Growth hormone use is exploding among pre-teens with wealthy parents seeking out a fast growth solution for kids who don’t measure up to their peers.
There’s no expense Robert, a Manhattan dad, will spare when it comes to helping his son achieve academically and socially — whether it’s getting orchestra seats at a Broadway show to fan an interest in improv, shelling out for tae kwon do lessons to bolster martial arts skills or encouraging honor-roll status with the reward of a caviar dinner.
So, in 2021, when he found out that his son —then 4 feet, 5 inches tall and 12 years old — ranked in the first percentile on the growth chart, he was eager to improve the kid’s circumstances.
Robert, who asked to use a pseudonym for privacy reasons, and his wife took their son to a pediatric endocrinologist.
Various tests revealed that the boy’s short stature was not due to any health concerns. (Being in the first percentile does not mean a child has a growth or weight problem.)

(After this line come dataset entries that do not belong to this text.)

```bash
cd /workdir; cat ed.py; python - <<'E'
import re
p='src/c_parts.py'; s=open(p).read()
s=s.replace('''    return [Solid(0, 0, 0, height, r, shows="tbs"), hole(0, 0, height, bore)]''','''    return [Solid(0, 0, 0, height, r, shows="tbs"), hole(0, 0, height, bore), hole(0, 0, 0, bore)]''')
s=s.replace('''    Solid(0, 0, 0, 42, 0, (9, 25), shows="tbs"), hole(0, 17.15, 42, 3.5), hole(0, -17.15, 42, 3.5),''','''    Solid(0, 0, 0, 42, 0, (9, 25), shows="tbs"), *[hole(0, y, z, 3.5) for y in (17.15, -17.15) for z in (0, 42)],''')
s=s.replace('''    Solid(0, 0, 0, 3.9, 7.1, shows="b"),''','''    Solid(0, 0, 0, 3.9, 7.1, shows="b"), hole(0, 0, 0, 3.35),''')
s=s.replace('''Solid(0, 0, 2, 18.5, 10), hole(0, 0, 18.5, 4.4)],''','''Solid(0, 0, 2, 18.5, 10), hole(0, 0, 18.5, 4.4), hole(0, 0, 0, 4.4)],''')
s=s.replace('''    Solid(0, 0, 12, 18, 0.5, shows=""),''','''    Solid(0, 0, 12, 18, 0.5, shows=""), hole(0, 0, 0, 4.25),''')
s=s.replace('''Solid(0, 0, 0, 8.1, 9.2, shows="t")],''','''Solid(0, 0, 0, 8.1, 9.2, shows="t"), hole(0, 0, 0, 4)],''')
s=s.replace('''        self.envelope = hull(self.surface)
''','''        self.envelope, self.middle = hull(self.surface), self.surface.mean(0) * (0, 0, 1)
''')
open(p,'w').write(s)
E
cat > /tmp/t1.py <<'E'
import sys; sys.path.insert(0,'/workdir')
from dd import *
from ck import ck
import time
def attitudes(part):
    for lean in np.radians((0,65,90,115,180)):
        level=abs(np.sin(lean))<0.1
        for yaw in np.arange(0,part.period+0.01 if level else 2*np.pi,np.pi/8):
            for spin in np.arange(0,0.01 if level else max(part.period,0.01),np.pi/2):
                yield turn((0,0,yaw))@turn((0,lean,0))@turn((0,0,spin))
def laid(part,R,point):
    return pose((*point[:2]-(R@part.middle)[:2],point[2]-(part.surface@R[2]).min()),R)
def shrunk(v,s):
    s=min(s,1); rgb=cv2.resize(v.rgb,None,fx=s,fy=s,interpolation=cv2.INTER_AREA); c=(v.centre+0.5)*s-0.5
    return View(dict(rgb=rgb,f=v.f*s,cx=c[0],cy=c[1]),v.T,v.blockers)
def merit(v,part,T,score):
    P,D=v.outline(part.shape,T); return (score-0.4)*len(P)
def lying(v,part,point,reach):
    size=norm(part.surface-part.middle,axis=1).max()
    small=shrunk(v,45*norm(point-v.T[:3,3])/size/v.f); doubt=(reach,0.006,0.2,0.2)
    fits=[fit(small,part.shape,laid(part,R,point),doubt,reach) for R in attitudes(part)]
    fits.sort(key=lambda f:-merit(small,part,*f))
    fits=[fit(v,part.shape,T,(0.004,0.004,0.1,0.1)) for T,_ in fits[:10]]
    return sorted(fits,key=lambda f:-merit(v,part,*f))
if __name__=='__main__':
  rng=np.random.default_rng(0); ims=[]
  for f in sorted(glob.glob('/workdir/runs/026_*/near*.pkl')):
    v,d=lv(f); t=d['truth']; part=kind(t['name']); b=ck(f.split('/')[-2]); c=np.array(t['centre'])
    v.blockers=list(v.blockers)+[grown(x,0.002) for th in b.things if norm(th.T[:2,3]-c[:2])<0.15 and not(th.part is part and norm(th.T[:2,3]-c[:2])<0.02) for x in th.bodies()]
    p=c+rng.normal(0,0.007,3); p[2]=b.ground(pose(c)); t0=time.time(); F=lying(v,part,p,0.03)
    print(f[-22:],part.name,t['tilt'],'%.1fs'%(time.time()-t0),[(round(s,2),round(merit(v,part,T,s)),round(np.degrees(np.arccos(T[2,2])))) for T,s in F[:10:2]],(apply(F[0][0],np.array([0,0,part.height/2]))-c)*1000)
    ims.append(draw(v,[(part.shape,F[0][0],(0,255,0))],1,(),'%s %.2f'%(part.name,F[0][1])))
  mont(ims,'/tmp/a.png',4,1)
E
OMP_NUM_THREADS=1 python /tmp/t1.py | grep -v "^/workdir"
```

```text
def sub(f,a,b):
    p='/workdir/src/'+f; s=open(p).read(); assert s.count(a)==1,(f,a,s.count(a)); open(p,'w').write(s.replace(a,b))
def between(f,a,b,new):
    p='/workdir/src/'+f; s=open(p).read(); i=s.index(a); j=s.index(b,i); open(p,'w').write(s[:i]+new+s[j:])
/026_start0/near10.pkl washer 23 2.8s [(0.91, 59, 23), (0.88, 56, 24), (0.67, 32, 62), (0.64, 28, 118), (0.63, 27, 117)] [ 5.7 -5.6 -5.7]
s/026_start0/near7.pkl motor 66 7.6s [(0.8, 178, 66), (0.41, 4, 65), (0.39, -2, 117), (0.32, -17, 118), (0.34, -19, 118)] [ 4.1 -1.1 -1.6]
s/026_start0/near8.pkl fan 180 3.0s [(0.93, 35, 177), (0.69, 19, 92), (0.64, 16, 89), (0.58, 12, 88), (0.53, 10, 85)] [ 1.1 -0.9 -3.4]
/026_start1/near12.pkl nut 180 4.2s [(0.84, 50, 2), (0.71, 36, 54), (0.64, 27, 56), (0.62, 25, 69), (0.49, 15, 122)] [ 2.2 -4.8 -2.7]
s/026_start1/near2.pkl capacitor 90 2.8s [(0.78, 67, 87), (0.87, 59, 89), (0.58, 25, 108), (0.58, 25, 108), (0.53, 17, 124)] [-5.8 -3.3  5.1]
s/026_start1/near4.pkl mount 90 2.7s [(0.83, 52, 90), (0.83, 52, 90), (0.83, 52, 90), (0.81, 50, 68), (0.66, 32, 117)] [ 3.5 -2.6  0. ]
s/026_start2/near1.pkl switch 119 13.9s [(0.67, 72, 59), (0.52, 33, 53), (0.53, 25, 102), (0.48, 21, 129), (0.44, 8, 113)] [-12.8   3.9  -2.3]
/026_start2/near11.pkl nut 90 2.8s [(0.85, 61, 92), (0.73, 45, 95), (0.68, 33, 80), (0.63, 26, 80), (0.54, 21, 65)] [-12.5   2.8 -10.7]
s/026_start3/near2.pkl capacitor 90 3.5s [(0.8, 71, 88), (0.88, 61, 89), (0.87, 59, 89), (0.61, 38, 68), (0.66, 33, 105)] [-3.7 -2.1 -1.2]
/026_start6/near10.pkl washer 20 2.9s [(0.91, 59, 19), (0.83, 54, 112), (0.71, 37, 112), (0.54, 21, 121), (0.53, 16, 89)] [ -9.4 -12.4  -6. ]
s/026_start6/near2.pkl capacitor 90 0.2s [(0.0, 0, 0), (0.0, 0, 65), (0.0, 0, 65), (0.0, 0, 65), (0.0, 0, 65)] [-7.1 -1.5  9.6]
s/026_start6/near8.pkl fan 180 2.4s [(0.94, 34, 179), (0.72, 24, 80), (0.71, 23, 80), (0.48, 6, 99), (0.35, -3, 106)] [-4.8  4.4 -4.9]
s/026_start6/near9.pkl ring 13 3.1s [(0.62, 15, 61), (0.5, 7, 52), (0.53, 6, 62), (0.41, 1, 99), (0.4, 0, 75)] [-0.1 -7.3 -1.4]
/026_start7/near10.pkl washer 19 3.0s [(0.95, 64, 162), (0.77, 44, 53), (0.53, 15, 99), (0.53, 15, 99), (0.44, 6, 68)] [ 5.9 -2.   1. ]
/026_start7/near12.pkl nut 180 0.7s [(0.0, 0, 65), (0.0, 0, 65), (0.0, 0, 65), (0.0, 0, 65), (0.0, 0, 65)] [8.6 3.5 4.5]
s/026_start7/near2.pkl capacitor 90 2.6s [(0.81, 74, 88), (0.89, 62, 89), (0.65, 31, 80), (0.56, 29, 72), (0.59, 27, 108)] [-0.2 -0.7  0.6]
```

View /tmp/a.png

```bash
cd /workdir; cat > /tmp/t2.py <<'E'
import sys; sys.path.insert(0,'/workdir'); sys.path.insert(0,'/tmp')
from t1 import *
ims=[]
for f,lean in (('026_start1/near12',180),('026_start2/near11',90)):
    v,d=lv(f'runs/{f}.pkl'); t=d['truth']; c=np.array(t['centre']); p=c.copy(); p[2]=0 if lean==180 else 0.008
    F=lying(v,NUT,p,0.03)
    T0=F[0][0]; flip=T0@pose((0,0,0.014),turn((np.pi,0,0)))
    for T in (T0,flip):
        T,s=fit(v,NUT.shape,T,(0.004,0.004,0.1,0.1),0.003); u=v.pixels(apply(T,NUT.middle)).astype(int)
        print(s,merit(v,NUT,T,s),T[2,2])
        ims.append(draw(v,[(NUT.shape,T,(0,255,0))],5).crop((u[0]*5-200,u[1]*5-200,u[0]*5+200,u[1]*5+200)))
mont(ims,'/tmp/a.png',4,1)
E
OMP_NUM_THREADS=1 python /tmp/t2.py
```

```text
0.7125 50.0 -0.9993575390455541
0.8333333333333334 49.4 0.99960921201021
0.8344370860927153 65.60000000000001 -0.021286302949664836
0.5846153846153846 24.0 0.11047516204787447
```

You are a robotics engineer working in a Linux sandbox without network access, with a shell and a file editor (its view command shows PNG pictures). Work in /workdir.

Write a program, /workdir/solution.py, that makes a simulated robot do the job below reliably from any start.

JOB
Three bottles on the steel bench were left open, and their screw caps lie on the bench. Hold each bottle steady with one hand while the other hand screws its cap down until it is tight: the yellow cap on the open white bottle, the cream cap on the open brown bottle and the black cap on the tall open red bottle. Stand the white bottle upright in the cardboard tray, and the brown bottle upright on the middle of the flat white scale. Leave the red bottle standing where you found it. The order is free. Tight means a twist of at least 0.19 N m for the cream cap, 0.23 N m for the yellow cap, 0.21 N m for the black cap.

After much consideration, Robert and his wife chose to give their son human growth hormone, at a cost of roughly $3,000, before meeting their insurance deductible.
“We decided to put him on it for the social issues,” Robert said. “We wanted to help him grow, and felt that the reward was worth the risk.”
Well-heeled parents eager to give their children every advantage are demanding human growth hormone prescriptions for their kids, a trend one pediatrician dubbed “cosmetic endocrinology.” Some moms and dads are turning to the injections for medical reasons, though the majority of children deemed short for their age don’t have a medical condition that hinders growth.
Many parents are are just looking to prevent bullying or jumpstart an athletic or modeling career.
“All the rich kids are on them,” one mom, who asked to remind anonymous, told The Post.
“There are some parents who are forcing them on their kids … A lot of parents are like, ‘Oh he’s only going to be 5 feet, 7 inches, that’s bad!’”
Dr. Eric Ascher, a family medicine physician at Lenox Hill Hospital on the Upper East Side, said there are myriad reasons why parents may opt to give their kids hormone shots, but “desire for looks is more often what we’re treating versus health.”
“It’s thought, ‘If I place my child on growth hormones, then they can be the star football player, or have more muscles to be more attractive.’”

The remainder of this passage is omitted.